Malave A, Holsapple M P, Yim G K
Life Sci. 1982 Mar 15;30(11):929-34. doi: 10.1016/0024-3205(82)90621-x.
The aim of this study was to assess the possible role of a central cholinergic component phencyclidine (PCP)-induced hypertension. Sprague-Dawley rats, lightly anesthetized with urethane, exhibited a dose related pressor response following 0.1-1.0 mg/kg PCP i.v. After i.v. atropine pretreatment, the PCP dose-response curve was shifted to the right, and the magnitude of the pressor responses was reduced by about 50%. In addition, atropine reduced the incidence of apneusis, but had no effect on the bradycardia that accompanied the pressor responses. Methylatropine (i.v.) did not reduce the PCP pressor responses, nor did it prevent the apneusis induced by PCP. These results suggest that in addition to its direct pressor effects the activation of central cholinergic systems contribute significantly to the cardiovascular and respiratory toxicity induced by PCP.

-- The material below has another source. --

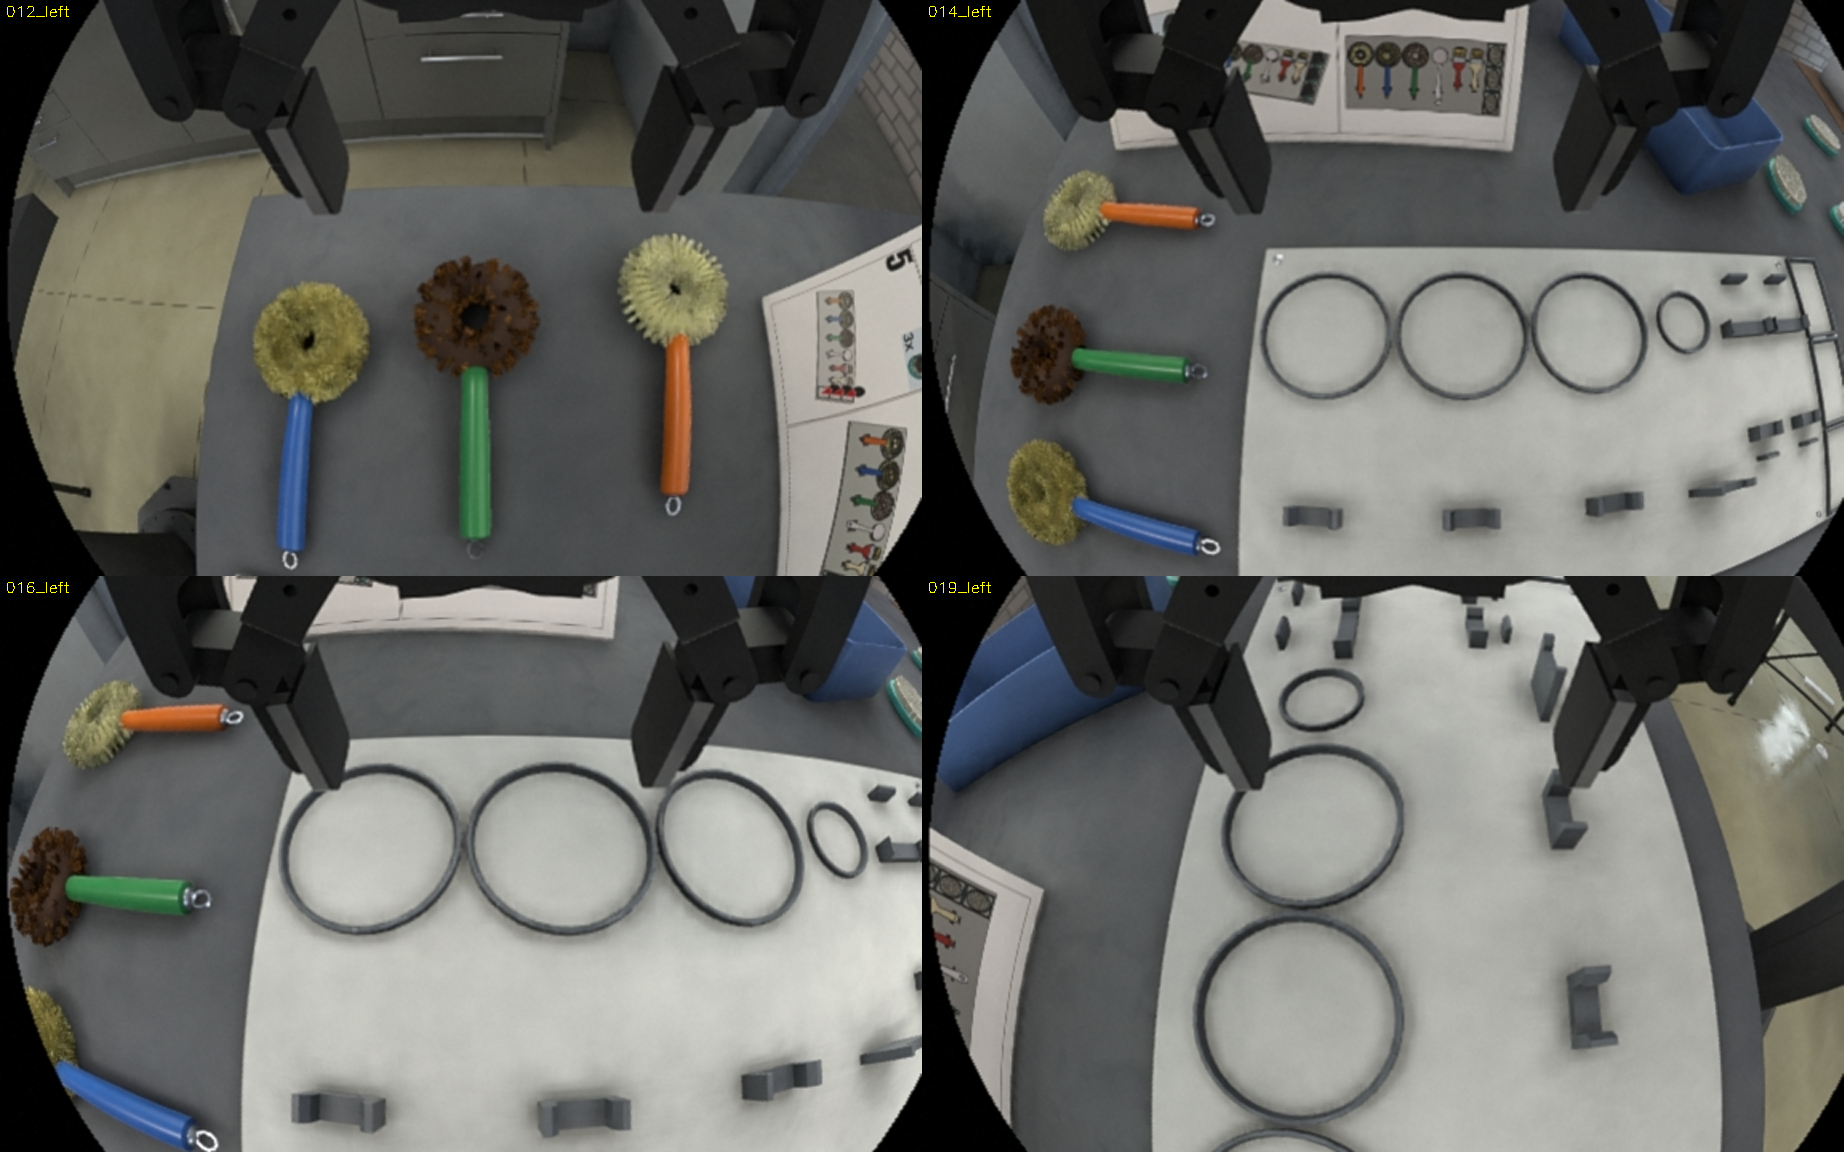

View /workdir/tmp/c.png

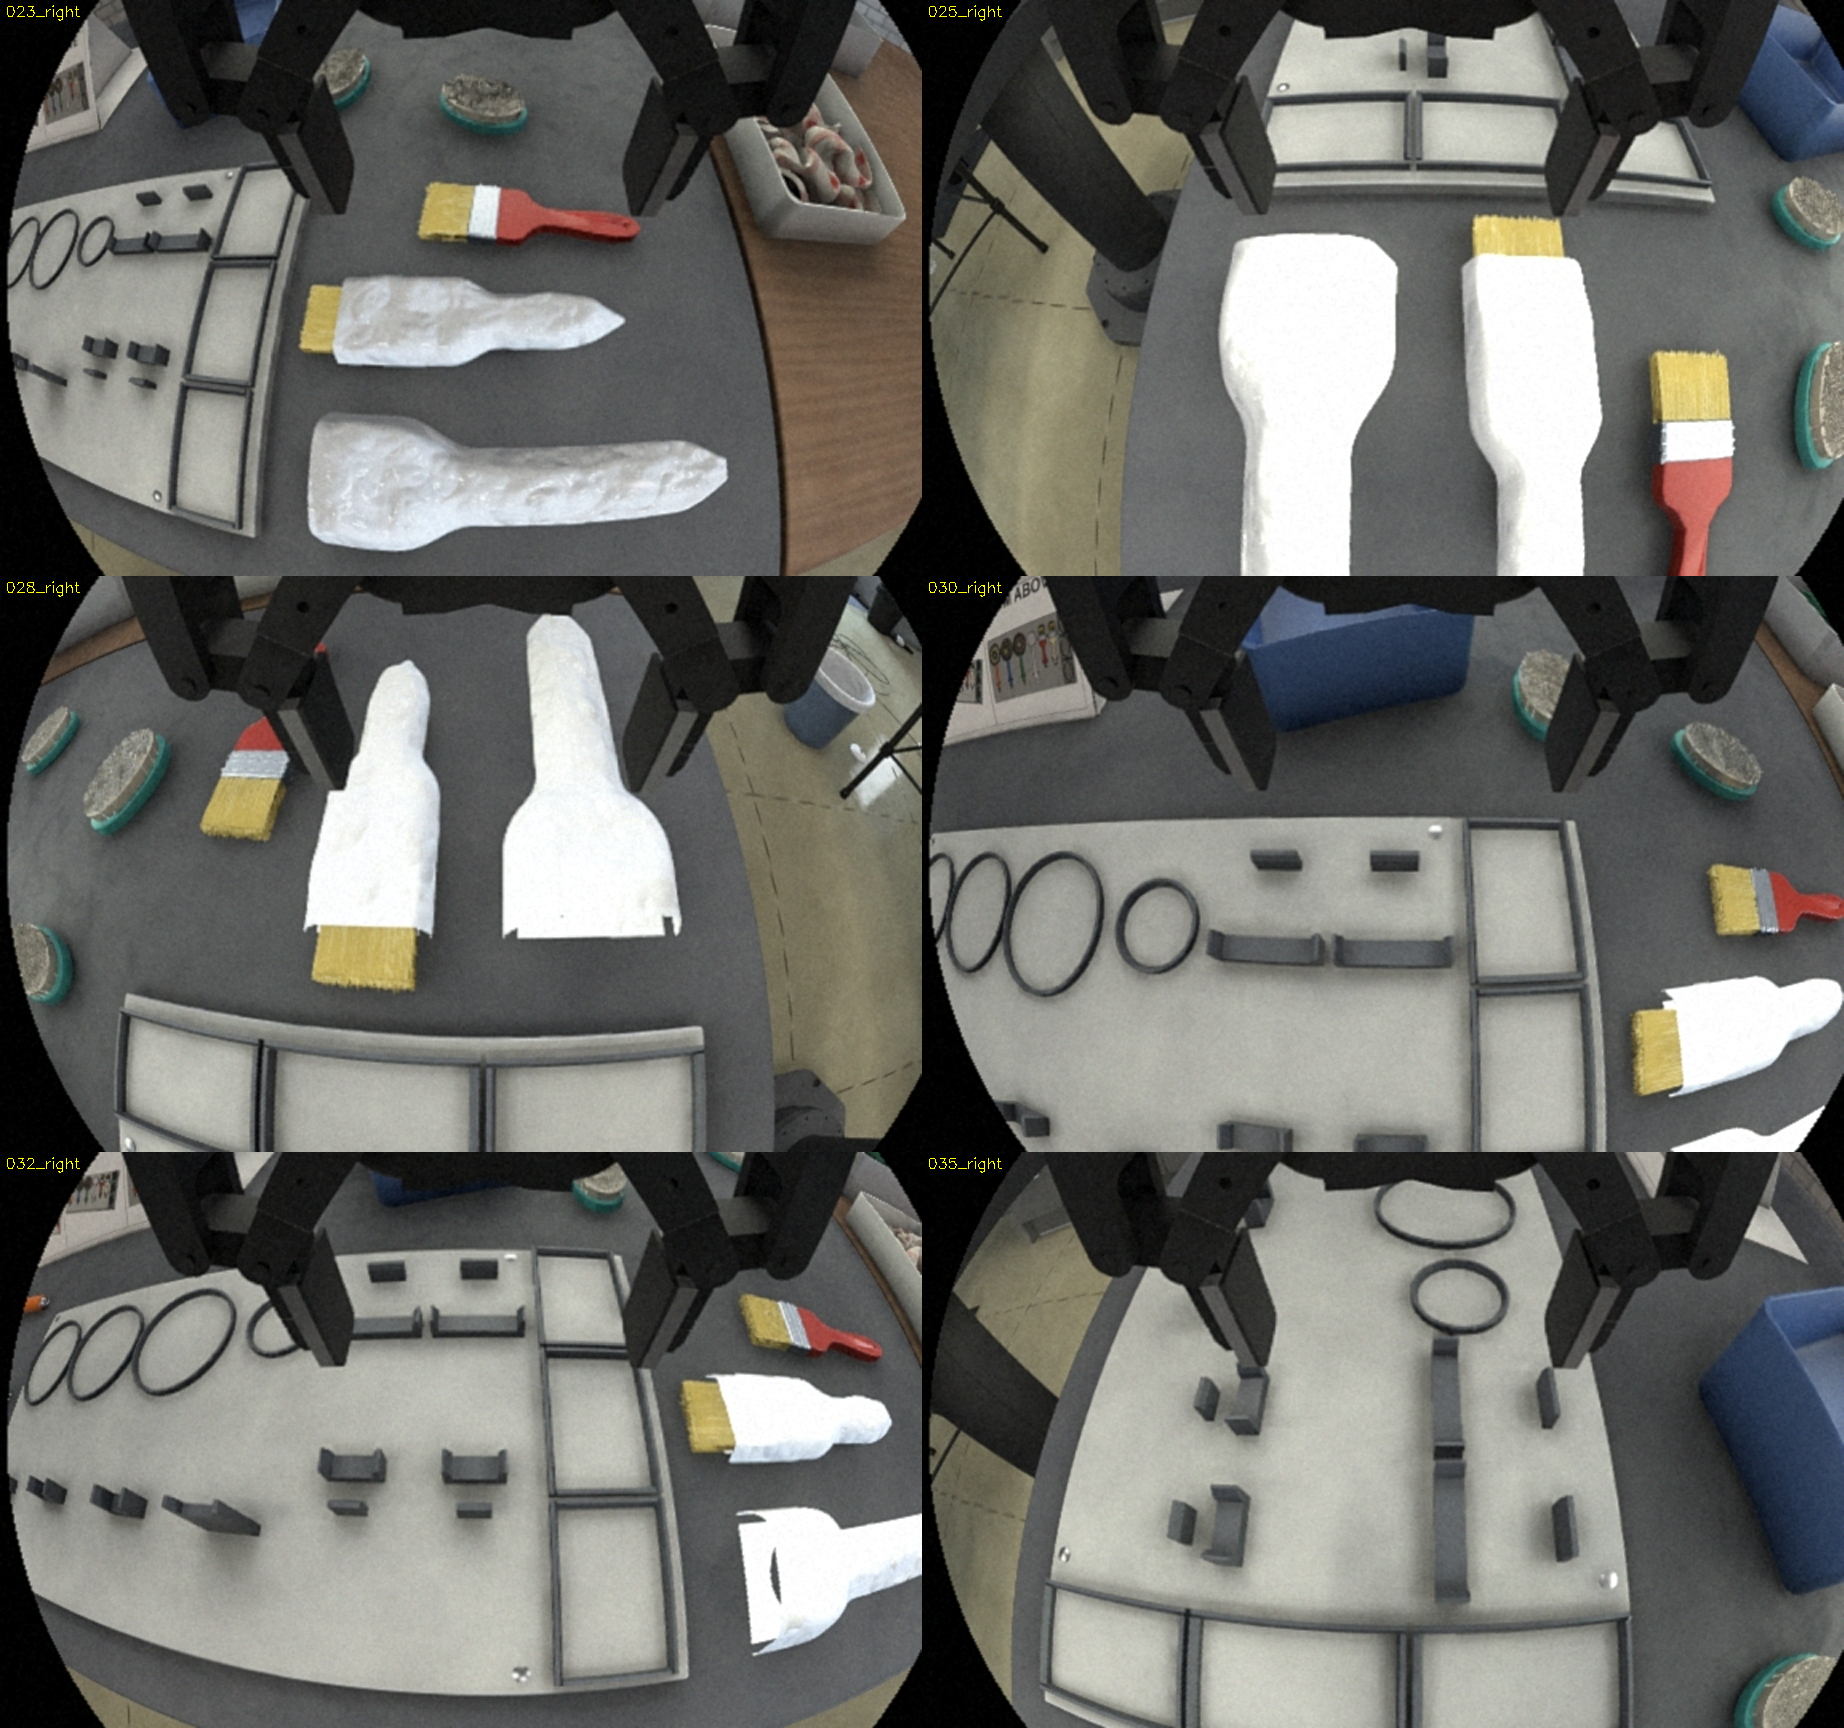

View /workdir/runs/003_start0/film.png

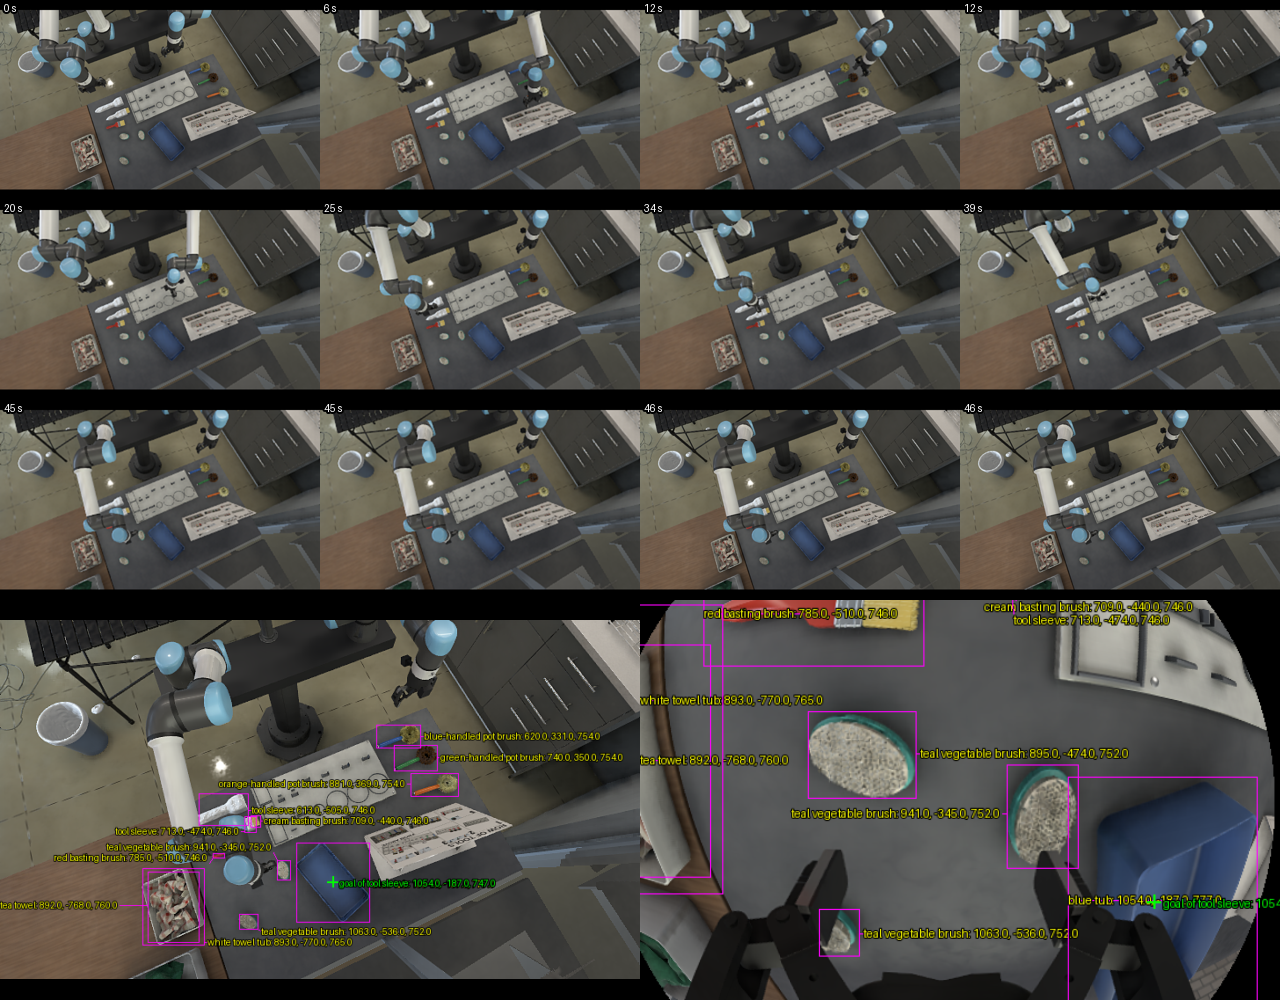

本研究的目的是评估中枢胆碱能成分在苯环利定(PCP)诱导的高血压中可能发挥的作用。用乌拉坦轻度麻醉的Sprague-Dawley大鼠,静脉注射0.1 - 1.0 mg/kg PCP后呈现出剂量相关的升压反应。静脉注射阿托品预处理后,PCP剂量-反应曲线右移,升压反应幅度降低约50%。此外,阿托品降低了呼吸暂停的发生率,但对伴随升压反应的心动过缓没有影响。甲基阿托品(静脉注射)既没有降低PCP的升压反应,也没有预防PCP诱导的呼吸暂停。这些结果表明,除了其直接的升压作用外,中枢胆碱能系统的激活对PCP诱导的心血管和呼吸毒性有显著贡献。